A combinação de carteiras de produtos das empresas de ciências da vida está a tornar-se mais complexa em diferentes áreas terapêuticas e também geográficas. Para além de novos lançamentos de tratamentos potencialmente prescritos em massa para doenças de elevada prevalência, a próxima geração de novos produtos inovadores inclui Medicamentos Terapêuticos Avançados (ATMP) de elevada complexidade. As mesmas estratégias de comercialização que apoiam potenciais êxitos de bilheteira, como os medicamentos agonistas GLP-1 para a obesidade e outras doenças crónicas, não serão obviamente adequadas para tratamentos personalizados especializados e de elevado custo, como as terapias celulares e genéticas. As empresas precisam de ter a capacidade de criar histórias de valor convincentes em toda a sua carteira de lançamentos, desde produtos de cuidados primários a terapias personalizadas na vanguarda da ciência - e precisam de identificar os públicos-alvo certos em cada caso e adaptar-lhes a narrativa de forma adequada.
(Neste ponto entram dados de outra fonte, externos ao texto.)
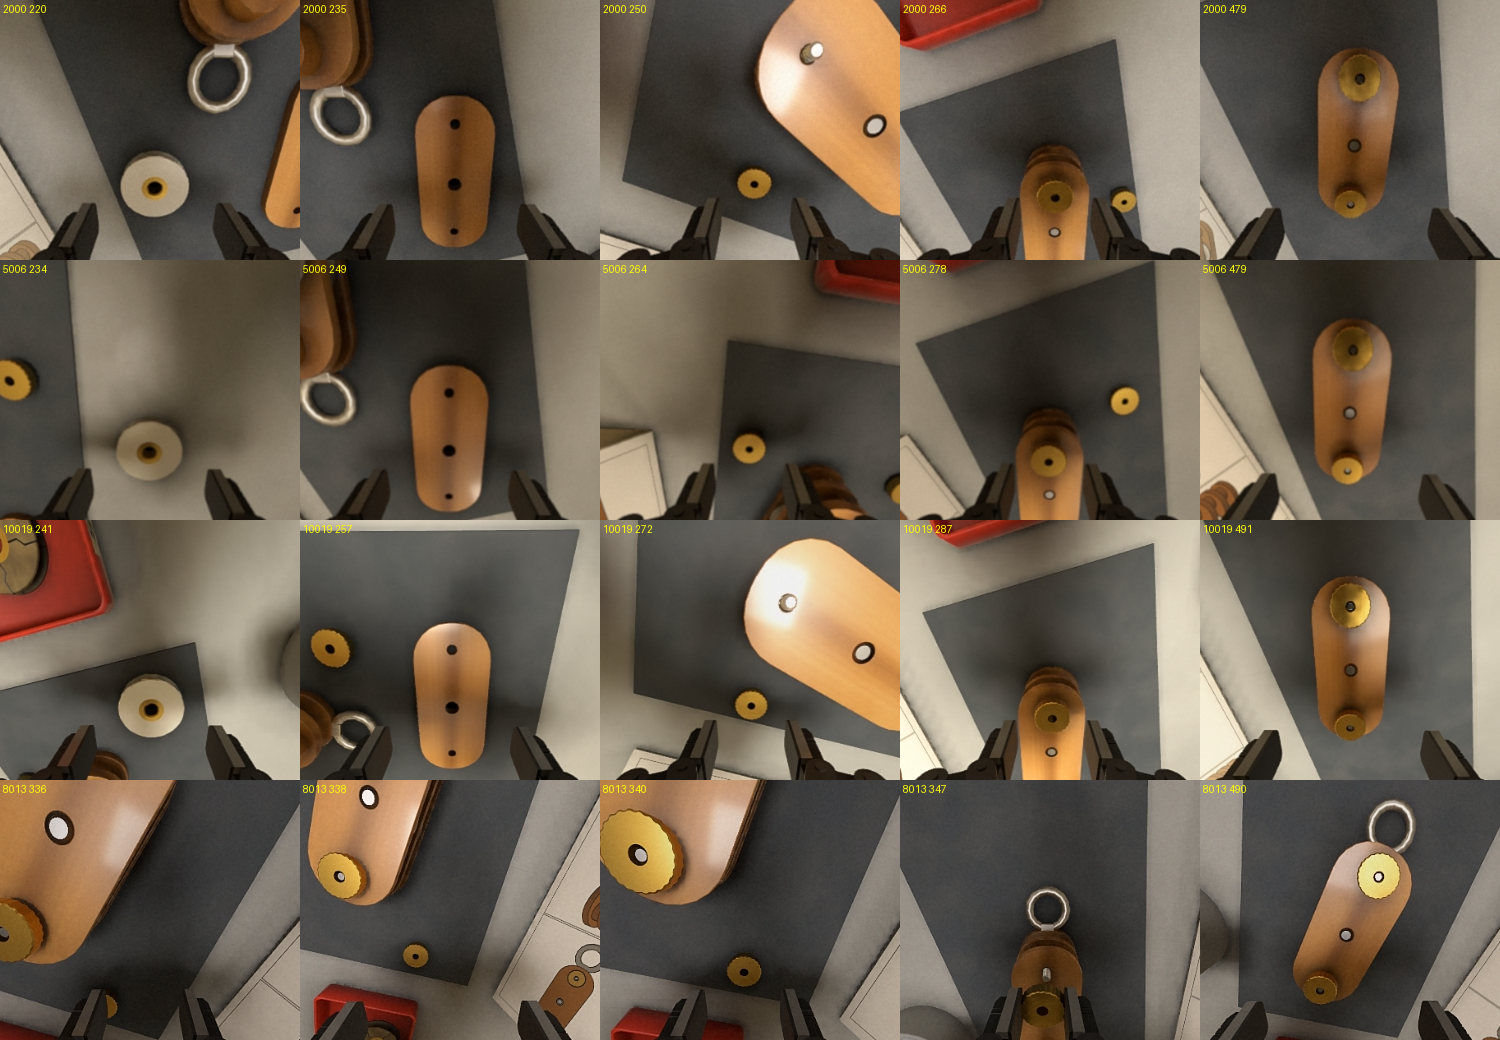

A otimização deste processo é fundamental. É crucial garantir a qualidade dos dados, facilitar a integração e permitir a partilha de dados em tempo real entre as partes interessadas — médicos, entidades pagadoras, doentes e outros. É essencial ter pessoas na sua força de trabalho ou de terceiros que sejam capazes de filtrar dados extensos e destilá-los numa narrativa ou história convincente que esteja alinhada com a ambição comercial e a estratégia para a carteira atual e futura.
O que é que significa moldar e desenvolver o mercado?
A comunicação de dados deve ir mais longe e abranger a modelação do mercado e das políticas, ou a criação do ambiente de mercado para facilitar o acesso e impulsionar a adoção de produtos. Depois de uma empresa ter criado a força de trabalho certa de talentos que podem filtrar dados numa história que encapsule o valor do medicamento, é imperativo construir relações dentro da esfera mais ampla de influência direta e indireta para apoiar os objectivos comerciais.
Isto significa envolver todo o ecossistema de partes interessadas que podem encontrar o seu medicamento e ir além da tríade tradicional de médicos, pagadores e doentes para incluir também reguladores, outros organismos governamentais, grupos de defesa dos doentes e académicos. Cada vez mais, envolve também parcerias e colaborações mais alargadas do ecossistema de saúde com outros fabricantes e organizações do sector privado.
A preparação do mercado para o lançamento de um medicamento começa muito antes da comercialização. A avaliação da EY mostra que a trajetória de lançamento de novos produtos é fundamental para as suas hipóteses de concretizar o seu valor potencial. Cada produto tem uma curva de receitas prevista antes de poder maximizar o seu potencial máximo de vendas, mas o atraso na colocação no mercado e a adoção mais lenta do que o previsto podem fazer com que os produtos fiquem abaixo dessa trajetória, colocando as empresas na via do incumprimento dos objectivos de uma forma que pode ser difícil de recuperar (ver Figura 3).